Well, what should we be preaching about? What should we believe? What should we be saying? If you are a preacher, consider how fearful you are to rethink your message this way! You can’t just preach free love!!! I say, preach truth, preach strong grace. Jesus preached repentance in a way that caused crowds of sinners to flock to Him. Prostitutes followed Him like a puppy dog, and wept and wiped His feet with their grateful tears. Obviously, they felt welcomed and loved by Him, not condemned. To Him, sin is a disease that needs treatment by a doctor, and virtue is not an obligation to be forcefully imposed upon the unwilling. Do you think you are right because of the paltry few conversions in your midst? Preaching to the flesh, preaching in order to squelch the desire of the flesh, preaching the comforting message of principles which address surface behaviors, is not producing real results is it? Paul preached a message of incredibly scandalous grace, Martin Luther came around to it again, and when it is preached, it changes history. You are not smarter than Paul, nor are you more fruitful. Go back and search these scriptures, and preach grace. Tell people that God tremendously loves them. Tell them clearly that Christ’s blood is enough to abundantly forgive them.

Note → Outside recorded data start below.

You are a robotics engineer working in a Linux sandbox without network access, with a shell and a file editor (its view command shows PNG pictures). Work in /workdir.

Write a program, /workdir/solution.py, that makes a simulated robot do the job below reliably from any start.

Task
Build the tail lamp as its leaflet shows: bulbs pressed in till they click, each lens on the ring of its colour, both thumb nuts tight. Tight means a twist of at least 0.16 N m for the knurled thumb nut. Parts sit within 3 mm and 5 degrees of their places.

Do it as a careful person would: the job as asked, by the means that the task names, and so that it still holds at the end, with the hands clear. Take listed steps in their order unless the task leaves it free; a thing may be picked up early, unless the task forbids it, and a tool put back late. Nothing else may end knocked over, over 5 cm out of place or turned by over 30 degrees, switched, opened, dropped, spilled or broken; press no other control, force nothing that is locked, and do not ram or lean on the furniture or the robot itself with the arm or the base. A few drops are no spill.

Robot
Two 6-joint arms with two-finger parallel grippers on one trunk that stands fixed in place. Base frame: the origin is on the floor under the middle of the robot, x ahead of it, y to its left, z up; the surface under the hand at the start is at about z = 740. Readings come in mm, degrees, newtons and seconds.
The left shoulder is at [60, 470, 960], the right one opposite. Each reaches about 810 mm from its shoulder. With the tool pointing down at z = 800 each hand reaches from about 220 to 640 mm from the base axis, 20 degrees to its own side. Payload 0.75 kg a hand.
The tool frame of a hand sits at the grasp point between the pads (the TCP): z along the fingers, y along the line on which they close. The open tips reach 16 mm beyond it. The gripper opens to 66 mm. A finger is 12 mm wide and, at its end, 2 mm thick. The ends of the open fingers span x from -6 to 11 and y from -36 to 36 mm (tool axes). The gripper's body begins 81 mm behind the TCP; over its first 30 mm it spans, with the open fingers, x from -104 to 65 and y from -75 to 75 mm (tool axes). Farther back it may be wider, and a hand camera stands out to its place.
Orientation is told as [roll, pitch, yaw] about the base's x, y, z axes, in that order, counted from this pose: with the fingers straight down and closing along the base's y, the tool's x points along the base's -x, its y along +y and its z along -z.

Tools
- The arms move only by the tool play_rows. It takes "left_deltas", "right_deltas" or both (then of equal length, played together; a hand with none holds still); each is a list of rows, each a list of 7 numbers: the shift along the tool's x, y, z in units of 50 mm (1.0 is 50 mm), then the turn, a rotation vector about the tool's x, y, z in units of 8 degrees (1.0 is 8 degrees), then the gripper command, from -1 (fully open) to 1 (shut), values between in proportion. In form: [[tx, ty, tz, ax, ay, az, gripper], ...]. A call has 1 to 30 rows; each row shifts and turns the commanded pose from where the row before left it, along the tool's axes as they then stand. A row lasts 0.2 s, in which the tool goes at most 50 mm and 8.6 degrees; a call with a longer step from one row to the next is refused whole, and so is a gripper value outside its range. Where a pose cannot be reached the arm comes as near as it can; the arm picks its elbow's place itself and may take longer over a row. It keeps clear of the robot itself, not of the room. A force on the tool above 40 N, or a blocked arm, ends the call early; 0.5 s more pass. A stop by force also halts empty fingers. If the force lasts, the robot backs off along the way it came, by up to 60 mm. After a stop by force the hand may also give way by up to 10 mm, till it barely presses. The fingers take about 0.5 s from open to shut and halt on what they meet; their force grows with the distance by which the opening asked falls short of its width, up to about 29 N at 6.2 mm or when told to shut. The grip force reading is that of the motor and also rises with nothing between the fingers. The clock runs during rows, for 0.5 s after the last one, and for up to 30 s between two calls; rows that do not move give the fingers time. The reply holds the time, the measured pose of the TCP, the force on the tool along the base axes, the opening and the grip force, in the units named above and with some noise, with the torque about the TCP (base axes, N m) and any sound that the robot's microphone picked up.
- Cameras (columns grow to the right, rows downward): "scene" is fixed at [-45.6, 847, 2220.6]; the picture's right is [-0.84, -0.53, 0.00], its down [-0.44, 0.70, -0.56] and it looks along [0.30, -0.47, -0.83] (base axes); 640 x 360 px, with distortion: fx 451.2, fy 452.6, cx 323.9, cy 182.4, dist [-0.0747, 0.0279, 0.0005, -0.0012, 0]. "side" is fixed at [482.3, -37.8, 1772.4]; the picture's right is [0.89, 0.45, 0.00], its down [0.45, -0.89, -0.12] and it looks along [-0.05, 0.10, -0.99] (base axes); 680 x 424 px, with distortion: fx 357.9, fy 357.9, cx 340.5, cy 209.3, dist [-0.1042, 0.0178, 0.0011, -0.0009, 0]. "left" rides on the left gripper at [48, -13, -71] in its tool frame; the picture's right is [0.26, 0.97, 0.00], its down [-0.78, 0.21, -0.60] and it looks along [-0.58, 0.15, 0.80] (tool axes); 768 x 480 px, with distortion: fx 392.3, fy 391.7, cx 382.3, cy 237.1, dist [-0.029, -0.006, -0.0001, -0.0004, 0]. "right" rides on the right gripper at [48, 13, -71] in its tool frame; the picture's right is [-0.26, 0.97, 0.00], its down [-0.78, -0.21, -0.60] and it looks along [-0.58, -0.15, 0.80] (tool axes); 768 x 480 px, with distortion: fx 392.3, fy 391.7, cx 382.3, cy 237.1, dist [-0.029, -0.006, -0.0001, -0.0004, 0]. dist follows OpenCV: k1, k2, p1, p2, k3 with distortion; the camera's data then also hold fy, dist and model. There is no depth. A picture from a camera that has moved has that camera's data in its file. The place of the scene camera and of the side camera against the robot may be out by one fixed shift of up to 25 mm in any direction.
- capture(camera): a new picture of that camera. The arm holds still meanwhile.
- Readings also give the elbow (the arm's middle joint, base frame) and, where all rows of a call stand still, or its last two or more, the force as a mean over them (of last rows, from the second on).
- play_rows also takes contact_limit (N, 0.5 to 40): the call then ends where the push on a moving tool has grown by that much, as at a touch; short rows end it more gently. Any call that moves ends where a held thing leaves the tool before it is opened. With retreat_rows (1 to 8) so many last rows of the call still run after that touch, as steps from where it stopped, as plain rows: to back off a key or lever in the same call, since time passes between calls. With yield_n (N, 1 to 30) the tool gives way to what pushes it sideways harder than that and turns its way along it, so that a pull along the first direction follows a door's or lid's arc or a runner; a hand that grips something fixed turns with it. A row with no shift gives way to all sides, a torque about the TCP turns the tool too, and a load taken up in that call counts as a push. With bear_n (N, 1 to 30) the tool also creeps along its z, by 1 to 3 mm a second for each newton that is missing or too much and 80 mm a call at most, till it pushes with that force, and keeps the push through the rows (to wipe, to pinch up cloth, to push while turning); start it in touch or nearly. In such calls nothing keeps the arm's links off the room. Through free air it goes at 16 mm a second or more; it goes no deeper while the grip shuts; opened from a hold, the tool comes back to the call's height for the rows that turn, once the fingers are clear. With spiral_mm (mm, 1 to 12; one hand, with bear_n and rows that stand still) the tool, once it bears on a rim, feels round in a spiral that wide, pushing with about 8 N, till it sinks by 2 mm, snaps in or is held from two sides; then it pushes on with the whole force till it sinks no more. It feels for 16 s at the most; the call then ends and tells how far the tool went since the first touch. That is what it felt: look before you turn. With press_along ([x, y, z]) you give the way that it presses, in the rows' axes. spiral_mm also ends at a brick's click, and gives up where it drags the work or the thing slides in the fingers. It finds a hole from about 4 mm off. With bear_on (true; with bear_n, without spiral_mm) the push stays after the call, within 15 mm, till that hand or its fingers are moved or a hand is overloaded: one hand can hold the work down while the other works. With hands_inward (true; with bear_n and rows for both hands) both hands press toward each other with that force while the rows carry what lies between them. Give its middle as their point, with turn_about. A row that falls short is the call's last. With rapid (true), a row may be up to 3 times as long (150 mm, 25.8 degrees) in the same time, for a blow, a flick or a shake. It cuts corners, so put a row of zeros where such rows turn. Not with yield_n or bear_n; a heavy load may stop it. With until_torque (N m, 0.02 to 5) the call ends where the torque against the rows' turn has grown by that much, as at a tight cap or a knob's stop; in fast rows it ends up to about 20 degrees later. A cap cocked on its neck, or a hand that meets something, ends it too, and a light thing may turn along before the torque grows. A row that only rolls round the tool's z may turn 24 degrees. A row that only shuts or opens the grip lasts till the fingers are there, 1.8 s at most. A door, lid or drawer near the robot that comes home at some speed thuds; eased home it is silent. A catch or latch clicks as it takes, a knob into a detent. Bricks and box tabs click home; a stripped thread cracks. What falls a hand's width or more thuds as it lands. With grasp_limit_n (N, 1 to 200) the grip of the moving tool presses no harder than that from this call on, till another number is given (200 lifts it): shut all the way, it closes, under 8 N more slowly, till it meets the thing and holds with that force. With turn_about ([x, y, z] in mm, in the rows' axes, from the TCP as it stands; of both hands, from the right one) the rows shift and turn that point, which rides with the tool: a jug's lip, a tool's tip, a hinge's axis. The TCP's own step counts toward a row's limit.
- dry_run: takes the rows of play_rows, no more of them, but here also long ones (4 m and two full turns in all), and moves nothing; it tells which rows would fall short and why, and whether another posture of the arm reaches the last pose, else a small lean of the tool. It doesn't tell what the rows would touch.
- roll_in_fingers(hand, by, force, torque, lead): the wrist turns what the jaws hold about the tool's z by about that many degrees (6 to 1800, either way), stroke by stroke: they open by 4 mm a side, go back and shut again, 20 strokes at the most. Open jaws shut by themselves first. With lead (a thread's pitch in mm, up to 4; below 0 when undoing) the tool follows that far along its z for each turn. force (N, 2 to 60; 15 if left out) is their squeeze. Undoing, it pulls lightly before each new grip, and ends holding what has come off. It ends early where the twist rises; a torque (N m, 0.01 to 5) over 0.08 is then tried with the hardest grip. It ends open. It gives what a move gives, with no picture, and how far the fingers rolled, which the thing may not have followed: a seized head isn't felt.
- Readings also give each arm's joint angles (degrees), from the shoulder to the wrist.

Tell them this over and over and over, 70 times 7. Lead them to a unified desire for virtue. Encourage them to learn to trust the desire of their new self. Figure out and teach what it means to have a mind set on the Spirit. Don’t sit there and pretend you already do this if you don’t. If you repent of anything, repent of this! You are torturing people with your preaching. Ring a new bell, a bell of love and grace and freedom and newness. The weeping sinners will flock to you, I just know it.